“Quando átomos se movem para baixo através do vazio pelo seu próprio peso, desviam um pouco no espaço em um tempo completamente incerto e em lugares incertos, apenas o suficiente para que você pudesse dizer que seu movimento mudou.
Mas se eles não tivessem o hábito de se desviar, todos eles cairiam direto através das profundezas do vazio, como gotas de chuva, e nenhuma colisão ocorreria, nem qualquer golpe seria produzido entre os átomos. Nesse caso, a natureza nunca teria produzido nada.” (Lucrécio)
A declinação dos átomos (clinâmen), apresentada por Lucrécio no seu ‘De natura rerum‘, reforçava a sugestão feita por Epicuro para rebater as críticas de Aristóteles sobre o atomismo de Demócrito.
Esse pequeno movimento aleatório lateral explicaria a progressiva agregação dos átomos e, por conseguinte, a formação dos mundos.
O atomismo tem duas fases nítidas. Uma, basicamente apoiada na filosofia de Leucipo, Demócrito, Epicuro e Lucrécio. Depois, com a ciência de Jean Baptiste Perrin, Niels Bohr, Werner Heisenberg …
O clinâmen foi sempre rebatido, como absurdo.
Michel Serres anota que a visão daqueles filósofos era mais da mecânica dos fluidos do que a dos sólidos.
“A questão que propomos é: como se formam os turbilhões? Como aparecem as turbulências em um escoamento laminar? (…) A queda dos átomos sendo uma catarata laminar ideal, quais as condições para que ela entre na experiência concreta, a do fluxo turbilhonante?” (Michel Serres)
O clinâmen seria o ângulo mínimo de formação de um turbilhão, aparecendo aleatoriamente em um fluxo laminar. E esse turbilhão nada mais é do que a forma primitiva de construção das coisas, da natureza em geral.
Cícero dizia: “Os átomos encontram-se na e pela turbulência.”
Importa dizer que o epicurismo tinha o objetivo de fazer o homem alcançar a felicidade e, para isso, era necessário afastar o medo que afeta todos nós, o medo dos deuses e da morte.
Para Lucrécio, ainda, essa indeterminação fornece o “livre-arbítrio que as coisas vivas por todo o mundo tem”.
O que irritava os “cientistas” sobre o clinâmen era a sua indefinição (“em um tempo completamente incerto e em lugares incertos“): como a ciência aceitaria essa ideia de tempo incerto, em lugares incertos – ou seja, indeterminados?!

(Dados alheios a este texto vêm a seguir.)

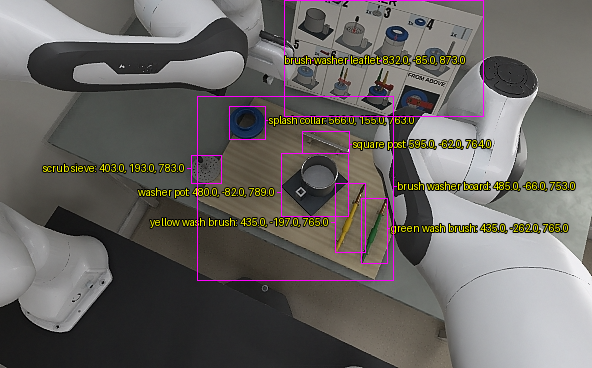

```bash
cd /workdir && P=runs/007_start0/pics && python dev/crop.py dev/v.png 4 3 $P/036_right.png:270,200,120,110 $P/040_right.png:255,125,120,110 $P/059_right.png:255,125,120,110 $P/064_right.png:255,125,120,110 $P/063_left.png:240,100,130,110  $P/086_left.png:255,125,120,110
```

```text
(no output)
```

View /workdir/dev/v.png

Agora temos a teoria da Evolução, a física quântica, a teoria da Complexidade e, o caos inserido no motorzinho da realidade. A física baseada em modelos de equilíbrio cede espaço para os desequilíbrios dinâmicos. Os modelos estáticos perdem seu predomínio.
A visão do universo – e até do homem – como uma máquina, certinha, previsível, perdeu seu sentido nos dias atuais.
A rega cotidiana costuma brindar o cuidado com os melhores frutos.
Dito isso, me resta pedir-lhe: Não te canses meu bom amigo, a colheita promete.